While Dan Severn’s victory at UFC 5 gave wrestling some recognition, his strong background in Catch Wrestling left most fans considering him a “Submission Grappler.” Most fans’ memories, when wrestling was mentioned, thought of Gary Goodride’s epic knockout of Paul Hurrera, that is until Mark Coleman entered MMA. Coleman won his first six matches, claimed two UFC tournement titles and the first UFC Heavyweight title with the simple strategy of taking opponents down, pinning them to the mat and beating the tar out of them.

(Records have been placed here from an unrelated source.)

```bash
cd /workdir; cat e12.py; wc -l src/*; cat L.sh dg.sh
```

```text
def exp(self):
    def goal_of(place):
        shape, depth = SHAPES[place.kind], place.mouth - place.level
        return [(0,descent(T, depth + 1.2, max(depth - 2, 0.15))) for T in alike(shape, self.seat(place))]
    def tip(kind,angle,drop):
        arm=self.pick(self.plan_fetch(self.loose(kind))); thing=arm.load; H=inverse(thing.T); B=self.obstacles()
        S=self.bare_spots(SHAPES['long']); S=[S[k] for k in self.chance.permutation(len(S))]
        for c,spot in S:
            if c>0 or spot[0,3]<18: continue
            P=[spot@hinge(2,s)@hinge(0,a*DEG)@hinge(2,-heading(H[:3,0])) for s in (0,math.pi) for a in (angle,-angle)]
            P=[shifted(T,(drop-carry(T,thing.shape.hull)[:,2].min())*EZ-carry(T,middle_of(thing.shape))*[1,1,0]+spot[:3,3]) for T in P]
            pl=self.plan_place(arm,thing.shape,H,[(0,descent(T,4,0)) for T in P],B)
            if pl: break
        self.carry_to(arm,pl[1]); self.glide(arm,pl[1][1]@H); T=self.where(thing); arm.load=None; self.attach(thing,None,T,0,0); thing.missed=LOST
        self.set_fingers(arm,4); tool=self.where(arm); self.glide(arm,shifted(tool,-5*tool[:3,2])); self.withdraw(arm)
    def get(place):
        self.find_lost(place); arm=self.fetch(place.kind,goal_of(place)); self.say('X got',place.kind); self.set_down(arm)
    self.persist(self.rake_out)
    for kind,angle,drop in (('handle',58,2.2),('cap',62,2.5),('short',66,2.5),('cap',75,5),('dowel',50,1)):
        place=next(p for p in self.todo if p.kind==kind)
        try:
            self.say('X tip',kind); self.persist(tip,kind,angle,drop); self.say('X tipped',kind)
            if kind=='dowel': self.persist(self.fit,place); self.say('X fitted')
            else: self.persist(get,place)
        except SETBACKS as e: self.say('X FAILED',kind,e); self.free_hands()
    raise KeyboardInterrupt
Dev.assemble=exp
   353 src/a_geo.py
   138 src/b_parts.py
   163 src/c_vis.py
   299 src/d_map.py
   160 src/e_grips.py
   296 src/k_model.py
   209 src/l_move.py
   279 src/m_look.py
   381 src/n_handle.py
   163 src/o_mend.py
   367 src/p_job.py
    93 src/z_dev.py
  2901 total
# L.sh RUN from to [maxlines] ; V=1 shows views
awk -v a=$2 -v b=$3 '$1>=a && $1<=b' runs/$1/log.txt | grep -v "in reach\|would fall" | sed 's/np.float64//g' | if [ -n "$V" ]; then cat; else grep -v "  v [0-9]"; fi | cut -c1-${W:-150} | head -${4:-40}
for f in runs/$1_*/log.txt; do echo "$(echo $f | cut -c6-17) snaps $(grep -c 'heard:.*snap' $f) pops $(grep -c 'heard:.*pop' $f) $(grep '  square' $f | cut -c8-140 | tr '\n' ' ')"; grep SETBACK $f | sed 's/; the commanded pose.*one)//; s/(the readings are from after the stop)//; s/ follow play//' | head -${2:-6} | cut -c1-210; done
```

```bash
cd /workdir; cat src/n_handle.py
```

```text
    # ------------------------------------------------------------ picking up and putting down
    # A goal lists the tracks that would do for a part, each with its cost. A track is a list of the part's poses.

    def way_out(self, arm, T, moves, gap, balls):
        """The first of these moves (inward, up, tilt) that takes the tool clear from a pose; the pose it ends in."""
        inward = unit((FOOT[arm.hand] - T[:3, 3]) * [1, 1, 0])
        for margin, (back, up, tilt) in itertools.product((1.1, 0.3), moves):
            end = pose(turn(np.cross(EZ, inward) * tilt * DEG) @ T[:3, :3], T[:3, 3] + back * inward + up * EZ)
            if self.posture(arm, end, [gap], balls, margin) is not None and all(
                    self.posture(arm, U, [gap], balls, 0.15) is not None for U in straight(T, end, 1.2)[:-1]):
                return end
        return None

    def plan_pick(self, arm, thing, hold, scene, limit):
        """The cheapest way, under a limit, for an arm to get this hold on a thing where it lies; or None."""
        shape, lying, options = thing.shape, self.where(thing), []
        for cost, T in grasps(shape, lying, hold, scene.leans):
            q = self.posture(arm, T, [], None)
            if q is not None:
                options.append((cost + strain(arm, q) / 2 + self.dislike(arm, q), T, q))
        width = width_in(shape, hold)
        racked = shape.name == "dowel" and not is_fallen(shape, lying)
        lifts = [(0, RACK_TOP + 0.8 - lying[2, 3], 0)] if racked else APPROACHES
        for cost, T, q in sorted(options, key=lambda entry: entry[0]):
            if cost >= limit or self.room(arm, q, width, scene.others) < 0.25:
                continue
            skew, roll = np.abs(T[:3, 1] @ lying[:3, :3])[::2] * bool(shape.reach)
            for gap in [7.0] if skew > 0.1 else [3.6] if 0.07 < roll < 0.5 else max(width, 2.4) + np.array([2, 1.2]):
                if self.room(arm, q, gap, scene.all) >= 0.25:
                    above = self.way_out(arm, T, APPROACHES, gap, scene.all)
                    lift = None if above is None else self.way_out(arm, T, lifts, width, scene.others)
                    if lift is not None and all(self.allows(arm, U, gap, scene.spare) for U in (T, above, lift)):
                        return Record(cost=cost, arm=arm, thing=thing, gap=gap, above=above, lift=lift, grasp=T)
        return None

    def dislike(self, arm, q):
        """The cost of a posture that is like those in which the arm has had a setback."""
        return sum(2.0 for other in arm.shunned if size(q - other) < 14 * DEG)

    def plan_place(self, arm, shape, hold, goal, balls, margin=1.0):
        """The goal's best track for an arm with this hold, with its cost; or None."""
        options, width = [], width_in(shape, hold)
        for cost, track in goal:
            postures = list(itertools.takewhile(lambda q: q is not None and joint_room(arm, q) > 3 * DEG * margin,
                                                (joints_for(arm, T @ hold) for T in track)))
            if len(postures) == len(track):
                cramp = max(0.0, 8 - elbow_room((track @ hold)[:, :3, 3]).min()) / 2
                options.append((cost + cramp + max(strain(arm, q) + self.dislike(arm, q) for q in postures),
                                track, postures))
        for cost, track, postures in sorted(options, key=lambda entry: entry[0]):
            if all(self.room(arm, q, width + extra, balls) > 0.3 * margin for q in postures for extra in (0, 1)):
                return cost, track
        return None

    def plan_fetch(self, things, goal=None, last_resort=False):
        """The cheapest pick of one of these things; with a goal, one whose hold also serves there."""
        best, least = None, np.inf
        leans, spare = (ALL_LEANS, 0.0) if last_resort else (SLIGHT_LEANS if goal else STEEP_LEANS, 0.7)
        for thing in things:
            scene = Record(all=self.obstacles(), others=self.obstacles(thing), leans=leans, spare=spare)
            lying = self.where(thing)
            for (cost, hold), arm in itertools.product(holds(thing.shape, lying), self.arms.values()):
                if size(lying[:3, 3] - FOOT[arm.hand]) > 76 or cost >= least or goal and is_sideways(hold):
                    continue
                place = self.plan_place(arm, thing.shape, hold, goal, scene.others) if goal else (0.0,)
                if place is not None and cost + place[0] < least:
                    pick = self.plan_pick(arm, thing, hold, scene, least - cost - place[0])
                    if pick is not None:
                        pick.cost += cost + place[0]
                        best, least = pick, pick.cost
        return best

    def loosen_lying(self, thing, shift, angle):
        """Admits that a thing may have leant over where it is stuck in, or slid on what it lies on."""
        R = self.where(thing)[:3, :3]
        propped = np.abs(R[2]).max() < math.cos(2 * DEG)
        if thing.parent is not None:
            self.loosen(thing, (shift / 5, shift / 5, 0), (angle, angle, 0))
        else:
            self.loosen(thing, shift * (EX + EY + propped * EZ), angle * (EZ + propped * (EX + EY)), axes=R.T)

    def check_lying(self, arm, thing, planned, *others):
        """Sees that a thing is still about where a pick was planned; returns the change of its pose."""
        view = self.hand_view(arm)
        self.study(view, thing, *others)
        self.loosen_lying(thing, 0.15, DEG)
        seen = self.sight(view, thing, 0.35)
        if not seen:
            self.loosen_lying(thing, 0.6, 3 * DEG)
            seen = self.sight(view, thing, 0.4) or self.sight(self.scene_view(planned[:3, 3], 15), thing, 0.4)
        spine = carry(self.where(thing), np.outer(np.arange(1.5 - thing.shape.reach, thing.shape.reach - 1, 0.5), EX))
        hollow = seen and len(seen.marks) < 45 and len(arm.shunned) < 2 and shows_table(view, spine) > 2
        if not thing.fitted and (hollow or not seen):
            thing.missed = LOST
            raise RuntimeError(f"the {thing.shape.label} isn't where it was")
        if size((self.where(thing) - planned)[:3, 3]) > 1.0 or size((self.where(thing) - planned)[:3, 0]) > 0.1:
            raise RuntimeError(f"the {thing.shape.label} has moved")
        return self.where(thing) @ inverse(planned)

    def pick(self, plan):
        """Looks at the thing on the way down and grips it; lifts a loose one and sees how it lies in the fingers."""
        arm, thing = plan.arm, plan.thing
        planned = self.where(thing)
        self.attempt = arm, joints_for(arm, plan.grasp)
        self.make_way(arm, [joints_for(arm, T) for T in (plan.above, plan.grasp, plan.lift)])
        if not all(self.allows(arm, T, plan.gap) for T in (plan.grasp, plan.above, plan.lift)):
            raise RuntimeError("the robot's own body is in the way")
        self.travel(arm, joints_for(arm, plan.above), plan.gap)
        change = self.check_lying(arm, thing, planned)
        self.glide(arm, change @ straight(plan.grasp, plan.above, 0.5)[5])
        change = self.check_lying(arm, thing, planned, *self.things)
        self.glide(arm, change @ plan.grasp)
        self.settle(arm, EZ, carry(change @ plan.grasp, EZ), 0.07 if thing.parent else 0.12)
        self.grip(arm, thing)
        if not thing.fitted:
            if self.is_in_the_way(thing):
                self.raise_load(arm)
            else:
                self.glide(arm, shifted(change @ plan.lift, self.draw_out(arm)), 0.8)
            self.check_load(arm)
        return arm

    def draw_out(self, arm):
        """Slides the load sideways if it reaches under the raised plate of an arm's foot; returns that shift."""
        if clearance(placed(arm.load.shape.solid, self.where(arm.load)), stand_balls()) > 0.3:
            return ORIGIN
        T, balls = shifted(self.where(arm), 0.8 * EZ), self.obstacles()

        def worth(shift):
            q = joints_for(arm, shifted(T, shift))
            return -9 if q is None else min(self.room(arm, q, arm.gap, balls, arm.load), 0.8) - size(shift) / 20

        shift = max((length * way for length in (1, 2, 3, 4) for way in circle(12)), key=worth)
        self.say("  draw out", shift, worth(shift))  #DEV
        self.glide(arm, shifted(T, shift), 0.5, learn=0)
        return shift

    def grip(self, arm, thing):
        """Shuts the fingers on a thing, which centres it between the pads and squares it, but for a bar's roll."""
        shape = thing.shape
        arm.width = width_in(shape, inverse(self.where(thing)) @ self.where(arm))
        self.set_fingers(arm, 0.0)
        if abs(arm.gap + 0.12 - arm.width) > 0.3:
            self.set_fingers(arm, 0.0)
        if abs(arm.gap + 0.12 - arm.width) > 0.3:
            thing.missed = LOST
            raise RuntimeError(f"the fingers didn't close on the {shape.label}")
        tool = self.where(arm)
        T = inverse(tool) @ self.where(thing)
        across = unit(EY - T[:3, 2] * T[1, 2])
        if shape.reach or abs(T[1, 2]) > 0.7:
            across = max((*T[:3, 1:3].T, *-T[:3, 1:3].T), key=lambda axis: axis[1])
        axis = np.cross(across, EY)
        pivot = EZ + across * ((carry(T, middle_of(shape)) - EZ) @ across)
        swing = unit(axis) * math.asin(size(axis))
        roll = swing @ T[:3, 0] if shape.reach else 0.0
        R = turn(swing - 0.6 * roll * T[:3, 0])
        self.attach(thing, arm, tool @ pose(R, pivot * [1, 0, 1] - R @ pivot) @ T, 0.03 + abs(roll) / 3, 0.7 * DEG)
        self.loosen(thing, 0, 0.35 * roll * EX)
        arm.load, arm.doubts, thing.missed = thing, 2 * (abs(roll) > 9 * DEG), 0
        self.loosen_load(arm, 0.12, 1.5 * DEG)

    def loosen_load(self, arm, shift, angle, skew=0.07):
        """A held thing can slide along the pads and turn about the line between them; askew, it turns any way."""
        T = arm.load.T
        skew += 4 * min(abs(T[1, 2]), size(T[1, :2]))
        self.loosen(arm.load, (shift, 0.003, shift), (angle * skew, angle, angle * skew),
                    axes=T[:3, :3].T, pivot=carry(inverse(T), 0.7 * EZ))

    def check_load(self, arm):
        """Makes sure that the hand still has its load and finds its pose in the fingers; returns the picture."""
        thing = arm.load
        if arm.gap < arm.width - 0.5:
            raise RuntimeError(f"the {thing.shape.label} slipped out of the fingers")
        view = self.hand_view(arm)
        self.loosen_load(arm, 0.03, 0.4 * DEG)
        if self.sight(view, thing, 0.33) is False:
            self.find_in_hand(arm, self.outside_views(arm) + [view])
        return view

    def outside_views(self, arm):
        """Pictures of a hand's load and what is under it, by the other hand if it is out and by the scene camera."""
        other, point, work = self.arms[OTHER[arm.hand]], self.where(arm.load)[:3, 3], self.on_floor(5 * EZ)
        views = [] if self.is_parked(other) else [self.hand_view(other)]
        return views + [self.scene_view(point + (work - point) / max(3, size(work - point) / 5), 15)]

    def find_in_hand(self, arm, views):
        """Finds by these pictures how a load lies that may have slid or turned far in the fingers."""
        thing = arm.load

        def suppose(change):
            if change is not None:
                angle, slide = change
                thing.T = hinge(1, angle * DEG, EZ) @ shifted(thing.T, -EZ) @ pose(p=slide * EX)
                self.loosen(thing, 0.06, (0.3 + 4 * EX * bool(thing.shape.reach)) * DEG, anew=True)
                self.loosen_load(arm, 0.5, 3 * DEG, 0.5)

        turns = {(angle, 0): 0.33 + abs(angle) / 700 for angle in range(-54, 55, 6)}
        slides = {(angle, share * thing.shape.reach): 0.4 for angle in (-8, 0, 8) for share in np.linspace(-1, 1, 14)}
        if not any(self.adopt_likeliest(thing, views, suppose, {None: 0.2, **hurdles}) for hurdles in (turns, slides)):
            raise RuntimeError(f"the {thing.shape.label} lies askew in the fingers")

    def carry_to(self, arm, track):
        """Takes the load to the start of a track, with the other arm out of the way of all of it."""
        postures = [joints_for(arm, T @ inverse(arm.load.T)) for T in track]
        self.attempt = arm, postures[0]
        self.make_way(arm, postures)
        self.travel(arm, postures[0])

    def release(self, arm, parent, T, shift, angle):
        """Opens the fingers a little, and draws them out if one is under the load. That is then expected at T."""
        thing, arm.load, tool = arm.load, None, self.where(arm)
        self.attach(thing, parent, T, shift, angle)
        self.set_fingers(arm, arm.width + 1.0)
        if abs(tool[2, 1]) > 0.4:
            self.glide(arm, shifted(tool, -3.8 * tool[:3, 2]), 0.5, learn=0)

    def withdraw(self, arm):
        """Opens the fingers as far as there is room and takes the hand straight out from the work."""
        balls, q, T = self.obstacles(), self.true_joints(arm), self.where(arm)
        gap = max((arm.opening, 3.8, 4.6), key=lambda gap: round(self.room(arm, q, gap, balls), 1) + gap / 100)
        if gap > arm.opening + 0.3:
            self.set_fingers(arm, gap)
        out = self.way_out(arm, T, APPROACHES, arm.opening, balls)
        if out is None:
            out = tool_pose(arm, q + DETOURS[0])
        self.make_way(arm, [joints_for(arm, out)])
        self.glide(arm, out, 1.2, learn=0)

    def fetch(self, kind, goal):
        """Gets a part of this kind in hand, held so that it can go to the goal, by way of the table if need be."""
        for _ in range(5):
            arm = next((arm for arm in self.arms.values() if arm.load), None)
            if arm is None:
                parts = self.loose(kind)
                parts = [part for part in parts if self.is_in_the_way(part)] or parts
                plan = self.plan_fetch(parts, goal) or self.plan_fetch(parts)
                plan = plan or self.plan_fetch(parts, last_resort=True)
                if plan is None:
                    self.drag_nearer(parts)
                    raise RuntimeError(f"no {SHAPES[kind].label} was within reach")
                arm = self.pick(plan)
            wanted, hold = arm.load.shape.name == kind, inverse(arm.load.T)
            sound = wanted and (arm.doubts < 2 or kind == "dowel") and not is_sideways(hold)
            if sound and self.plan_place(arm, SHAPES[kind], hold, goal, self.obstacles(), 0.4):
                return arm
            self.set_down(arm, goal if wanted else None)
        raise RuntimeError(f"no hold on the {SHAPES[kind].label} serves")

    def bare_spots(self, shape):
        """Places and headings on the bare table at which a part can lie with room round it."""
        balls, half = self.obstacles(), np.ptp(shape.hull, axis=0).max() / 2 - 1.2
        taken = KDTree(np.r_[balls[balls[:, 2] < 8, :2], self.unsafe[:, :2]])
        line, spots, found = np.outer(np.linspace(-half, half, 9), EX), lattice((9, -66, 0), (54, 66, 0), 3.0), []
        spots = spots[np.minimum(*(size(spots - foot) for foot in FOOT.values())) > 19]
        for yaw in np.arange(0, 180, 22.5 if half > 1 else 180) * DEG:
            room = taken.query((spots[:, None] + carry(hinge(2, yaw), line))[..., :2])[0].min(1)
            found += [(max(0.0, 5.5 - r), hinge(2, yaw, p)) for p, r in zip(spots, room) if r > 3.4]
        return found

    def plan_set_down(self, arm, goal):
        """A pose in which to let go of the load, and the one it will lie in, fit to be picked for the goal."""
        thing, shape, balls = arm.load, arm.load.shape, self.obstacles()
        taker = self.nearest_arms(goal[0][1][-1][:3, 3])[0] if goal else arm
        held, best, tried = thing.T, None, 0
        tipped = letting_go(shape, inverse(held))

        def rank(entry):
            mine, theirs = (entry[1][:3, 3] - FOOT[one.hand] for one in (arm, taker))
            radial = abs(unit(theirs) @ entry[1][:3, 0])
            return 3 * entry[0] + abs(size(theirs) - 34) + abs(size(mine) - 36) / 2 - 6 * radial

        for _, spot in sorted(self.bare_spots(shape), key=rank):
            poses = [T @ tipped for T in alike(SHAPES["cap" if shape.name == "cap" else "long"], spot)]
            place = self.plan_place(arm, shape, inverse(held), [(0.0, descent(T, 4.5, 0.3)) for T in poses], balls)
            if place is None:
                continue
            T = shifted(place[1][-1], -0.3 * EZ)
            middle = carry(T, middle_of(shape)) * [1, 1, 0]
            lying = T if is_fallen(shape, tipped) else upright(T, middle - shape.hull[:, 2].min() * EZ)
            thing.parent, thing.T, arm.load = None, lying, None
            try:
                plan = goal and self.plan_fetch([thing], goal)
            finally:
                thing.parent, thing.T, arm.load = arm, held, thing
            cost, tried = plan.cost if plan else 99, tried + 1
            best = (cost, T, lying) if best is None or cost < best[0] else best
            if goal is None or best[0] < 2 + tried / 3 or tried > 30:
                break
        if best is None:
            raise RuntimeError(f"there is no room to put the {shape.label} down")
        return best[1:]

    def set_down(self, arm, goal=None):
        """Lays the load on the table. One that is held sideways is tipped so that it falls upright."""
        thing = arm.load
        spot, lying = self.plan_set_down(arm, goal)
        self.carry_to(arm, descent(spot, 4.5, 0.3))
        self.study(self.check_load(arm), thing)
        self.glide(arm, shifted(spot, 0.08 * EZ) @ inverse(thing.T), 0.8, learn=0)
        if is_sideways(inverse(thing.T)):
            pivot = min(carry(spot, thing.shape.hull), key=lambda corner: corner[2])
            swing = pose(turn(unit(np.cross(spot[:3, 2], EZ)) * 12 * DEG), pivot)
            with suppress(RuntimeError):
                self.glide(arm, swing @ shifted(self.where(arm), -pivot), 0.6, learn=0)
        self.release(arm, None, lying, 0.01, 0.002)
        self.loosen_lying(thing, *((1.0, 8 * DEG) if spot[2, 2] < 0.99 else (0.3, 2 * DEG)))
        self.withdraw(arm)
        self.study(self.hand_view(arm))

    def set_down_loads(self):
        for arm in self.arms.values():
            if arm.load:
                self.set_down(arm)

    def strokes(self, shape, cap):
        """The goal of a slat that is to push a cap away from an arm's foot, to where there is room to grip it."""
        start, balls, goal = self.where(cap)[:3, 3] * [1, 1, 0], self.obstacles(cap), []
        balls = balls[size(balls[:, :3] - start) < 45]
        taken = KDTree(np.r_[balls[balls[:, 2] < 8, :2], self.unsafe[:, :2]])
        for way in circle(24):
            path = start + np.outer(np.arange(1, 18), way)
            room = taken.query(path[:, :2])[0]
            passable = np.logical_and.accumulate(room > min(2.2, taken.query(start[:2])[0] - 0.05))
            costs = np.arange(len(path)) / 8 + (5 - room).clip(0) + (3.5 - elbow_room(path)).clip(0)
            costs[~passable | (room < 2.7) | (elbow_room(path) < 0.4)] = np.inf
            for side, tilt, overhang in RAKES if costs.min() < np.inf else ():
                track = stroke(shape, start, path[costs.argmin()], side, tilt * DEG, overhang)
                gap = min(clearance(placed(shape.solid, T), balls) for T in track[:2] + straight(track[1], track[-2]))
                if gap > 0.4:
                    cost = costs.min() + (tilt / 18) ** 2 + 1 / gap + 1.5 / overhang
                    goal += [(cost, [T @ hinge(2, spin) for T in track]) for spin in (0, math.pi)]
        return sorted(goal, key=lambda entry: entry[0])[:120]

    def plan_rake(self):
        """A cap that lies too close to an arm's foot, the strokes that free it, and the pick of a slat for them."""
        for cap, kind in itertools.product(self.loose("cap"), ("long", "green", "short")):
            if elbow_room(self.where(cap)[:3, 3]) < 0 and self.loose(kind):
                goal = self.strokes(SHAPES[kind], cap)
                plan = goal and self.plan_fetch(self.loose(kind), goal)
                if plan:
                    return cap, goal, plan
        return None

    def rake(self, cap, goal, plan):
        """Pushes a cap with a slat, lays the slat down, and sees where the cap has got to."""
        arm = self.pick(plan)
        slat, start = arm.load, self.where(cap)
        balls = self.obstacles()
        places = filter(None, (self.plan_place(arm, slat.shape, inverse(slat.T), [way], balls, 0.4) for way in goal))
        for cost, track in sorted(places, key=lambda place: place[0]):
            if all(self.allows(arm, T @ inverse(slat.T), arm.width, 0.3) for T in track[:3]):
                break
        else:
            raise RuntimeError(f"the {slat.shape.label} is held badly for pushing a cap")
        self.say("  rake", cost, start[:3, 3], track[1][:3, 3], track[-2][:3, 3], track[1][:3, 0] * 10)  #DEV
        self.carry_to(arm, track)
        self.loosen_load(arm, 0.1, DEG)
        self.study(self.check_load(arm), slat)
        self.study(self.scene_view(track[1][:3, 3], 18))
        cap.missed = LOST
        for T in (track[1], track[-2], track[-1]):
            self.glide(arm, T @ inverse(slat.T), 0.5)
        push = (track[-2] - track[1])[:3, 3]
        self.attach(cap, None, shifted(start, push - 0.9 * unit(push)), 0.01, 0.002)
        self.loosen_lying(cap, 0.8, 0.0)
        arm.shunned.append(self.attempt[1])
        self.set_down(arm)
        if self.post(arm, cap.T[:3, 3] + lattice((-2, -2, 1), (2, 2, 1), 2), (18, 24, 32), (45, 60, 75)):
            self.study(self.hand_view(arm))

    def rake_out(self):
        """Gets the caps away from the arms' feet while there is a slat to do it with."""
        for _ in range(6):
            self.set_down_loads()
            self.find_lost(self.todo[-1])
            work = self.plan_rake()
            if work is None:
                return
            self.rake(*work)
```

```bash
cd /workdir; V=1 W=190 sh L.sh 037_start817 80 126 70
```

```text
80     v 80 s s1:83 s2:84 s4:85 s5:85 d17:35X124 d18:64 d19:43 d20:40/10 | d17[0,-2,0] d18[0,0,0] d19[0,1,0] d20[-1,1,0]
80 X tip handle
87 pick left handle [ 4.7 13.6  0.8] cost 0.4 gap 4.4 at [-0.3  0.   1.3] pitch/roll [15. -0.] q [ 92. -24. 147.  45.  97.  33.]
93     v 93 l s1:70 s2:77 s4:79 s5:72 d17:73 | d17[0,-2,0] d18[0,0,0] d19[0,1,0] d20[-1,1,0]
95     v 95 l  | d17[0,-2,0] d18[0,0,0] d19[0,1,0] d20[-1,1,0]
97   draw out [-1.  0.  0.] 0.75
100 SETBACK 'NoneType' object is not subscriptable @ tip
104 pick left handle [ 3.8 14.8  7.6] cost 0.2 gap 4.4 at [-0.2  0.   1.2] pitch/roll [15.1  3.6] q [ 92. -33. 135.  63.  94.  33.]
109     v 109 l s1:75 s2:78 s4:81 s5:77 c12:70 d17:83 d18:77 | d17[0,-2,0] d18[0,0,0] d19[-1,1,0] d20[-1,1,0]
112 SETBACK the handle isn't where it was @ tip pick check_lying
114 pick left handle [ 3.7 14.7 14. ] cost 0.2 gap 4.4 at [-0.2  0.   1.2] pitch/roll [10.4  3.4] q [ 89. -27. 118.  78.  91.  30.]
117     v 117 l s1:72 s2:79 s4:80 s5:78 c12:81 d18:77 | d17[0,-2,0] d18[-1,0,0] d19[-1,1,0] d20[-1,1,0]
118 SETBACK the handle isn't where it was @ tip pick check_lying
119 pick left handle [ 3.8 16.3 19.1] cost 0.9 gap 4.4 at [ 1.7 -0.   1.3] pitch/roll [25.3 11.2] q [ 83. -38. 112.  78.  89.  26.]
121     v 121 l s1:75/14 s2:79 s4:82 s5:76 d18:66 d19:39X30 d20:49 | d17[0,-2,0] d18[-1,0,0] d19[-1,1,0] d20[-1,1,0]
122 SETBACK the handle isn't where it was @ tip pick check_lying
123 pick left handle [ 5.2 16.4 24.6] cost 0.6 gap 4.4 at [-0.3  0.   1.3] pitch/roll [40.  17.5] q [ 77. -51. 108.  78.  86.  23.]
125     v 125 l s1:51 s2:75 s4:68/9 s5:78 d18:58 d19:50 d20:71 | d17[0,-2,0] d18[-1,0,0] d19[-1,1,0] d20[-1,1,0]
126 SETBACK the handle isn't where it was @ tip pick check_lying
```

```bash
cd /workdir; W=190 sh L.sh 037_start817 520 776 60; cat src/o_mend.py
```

Wrestling was now seen as a legitimate martial art, and the floodgates had been thrown open. Wrestlers like Randy Couture, Kevin Randleman, Mark Kerr, Tito Ortiz and many more flocked to MMA and met a new generation of jiu-jitsu fighters in the cages of MMA and on the mats of countless grappling tournaments.

Wrestlers would discover the dangers of submissions and jiu-jitsu fighters would find top position would now be at a premium. While grappling arts would learn how to combat each other, at first, they remained jealously separated. Ken and Frank Shamrock’s Lions Den would be a haven of Shooto, while Mark Coleman and Kevin Randleman would hone their wrestling at Hammer House, and Brazilian Top Team would polish their no gi jiu-jitsu.

One of the first fighters to begin meshing grappling styles, Pat Miletich, would use his grappling prowess to become one of the first great champions in MMA. Miletich wrestled in high school and then began wrestling in junior college but had to drop out to help his mother pay medical bills. Miletich began training in karate while he was working where he first became aware of MMA. A friend took him to a Renzo Gracie seminar in Chicago, and Miletich became fascinated with Brazilian jiu jitsu. Miletch spent an entire year training in jiu-jitsu and then was convinced to fight MMA in 1995.

Now Miletich is hardly the first or only man to train jiu-jitsu with high school wrestling credentials and some JUCO mat time, but Miletich proved how much wrestlers could benefit from the addition of jiu-jitsu with 15 of his first 20 wins coming via submission. Miletich set up his own fight school, and one of his first students would become the most successful examples of blending wrestling and Brazilian jiu-jitsu.

Matt Hughes was a two-time NJCAA All-American and a two-time NCAA D-I All-American wrestler in 1998 when he began fighting MMA. As MMA became Matt Hughes’ professional focus, he began training with Miletich. During his time with Miletich, Hughes became the most prolific submission artist in MMA using his powerful wrestling combined with jiu-jitsu positional dominance and submission holds.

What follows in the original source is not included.